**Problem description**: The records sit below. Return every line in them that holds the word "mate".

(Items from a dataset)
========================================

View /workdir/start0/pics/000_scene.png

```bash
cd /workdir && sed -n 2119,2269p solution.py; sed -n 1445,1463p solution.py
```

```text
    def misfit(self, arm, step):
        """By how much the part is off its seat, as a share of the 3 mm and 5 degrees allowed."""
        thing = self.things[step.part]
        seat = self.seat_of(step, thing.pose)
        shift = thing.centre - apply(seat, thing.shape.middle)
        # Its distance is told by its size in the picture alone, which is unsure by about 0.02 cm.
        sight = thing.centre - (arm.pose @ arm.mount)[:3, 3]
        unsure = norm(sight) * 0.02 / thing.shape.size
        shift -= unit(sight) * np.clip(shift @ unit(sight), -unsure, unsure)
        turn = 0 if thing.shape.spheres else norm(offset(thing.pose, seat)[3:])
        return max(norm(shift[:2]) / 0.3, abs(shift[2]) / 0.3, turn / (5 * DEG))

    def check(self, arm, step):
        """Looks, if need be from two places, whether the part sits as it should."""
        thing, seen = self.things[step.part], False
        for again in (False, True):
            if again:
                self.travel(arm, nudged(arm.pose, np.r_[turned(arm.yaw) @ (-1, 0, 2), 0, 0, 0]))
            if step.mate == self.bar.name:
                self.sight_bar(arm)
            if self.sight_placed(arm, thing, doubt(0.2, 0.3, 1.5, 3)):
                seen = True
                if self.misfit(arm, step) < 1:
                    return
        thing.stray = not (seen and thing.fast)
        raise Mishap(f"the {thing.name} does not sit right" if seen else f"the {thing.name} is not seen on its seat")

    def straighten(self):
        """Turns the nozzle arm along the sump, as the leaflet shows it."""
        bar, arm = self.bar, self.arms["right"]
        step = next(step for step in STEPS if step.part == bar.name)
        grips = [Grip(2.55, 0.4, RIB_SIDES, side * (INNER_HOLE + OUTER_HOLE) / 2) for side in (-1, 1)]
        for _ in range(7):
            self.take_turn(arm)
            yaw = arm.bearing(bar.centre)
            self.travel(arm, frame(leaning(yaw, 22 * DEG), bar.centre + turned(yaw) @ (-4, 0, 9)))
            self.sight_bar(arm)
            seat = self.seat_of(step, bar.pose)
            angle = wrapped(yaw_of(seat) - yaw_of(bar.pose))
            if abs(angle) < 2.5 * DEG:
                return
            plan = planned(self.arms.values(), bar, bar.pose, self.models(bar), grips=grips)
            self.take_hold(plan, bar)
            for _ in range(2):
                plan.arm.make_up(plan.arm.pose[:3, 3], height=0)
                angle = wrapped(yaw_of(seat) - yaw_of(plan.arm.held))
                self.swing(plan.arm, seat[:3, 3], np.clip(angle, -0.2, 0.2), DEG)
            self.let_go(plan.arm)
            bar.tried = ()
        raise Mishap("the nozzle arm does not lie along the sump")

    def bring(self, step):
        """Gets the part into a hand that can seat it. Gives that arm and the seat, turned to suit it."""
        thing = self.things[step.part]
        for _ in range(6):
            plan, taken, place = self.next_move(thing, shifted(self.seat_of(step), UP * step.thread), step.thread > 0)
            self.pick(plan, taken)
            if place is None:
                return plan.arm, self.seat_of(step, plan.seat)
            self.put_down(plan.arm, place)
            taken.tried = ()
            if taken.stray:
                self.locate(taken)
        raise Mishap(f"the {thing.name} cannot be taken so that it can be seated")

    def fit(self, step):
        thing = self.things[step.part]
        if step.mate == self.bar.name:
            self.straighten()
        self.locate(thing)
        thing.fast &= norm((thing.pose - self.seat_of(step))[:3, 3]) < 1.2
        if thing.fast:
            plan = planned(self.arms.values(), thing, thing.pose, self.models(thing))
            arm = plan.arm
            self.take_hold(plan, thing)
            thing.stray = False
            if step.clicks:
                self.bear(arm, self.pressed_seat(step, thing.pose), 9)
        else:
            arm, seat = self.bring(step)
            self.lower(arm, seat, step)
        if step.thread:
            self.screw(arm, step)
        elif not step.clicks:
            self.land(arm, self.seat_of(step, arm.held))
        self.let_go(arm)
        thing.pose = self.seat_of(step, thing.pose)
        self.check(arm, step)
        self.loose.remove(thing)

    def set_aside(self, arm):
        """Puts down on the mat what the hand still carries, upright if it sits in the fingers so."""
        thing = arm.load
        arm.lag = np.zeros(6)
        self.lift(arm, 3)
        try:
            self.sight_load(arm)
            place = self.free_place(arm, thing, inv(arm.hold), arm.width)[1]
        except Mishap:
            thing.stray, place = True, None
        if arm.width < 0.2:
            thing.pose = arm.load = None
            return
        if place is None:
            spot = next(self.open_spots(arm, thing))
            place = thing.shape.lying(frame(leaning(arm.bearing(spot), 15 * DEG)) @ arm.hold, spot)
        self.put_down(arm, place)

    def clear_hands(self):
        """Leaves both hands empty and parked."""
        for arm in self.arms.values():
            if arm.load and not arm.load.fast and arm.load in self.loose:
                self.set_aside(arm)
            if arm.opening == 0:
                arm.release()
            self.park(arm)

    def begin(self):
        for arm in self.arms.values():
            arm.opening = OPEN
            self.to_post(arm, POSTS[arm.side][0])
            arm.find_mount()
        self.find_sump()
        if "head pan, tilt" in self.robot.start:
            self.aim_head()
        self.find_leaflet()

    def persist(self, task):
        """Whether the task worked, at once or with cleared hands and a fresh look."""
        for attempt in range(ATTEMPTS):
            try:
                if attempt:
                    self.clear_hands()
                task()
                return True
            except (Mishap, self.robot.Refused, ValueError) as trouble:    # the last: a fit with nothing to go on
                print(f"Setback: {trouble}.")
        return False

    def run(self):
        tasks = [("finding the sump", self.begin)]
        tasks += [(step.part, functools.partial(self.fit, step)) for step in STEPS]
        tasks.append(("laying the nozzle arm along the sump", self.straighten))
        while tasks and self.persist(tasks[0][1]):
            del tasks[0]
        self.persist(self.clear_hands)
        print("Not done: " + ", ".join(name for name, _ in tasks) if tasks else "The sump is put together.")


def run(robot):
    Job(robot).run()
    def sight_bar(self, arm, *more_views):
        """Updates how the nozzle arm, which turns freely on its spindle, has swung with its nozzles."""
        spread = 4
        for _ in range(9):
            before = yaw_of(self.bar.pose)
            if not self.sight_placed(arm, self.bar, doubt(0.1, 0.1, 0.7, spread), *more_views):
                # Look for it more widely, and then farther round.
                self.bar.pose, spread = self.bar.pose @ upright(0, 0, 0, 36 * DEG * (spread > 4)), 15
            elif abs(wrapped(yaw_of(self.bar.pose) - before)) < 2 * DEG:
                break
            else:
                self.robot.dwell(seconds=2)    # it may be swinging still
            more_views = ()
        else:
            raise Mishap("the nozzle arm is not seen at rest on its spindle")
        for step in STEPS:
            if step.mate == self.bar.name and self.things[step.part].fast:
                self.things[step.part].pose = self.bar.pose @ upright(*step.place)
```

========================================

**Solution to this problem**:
            if step.mate == self.bar.name:
        if step.mate == self.bar.name:
            if step.mate == self.bar.name and self.things[step.part].fast:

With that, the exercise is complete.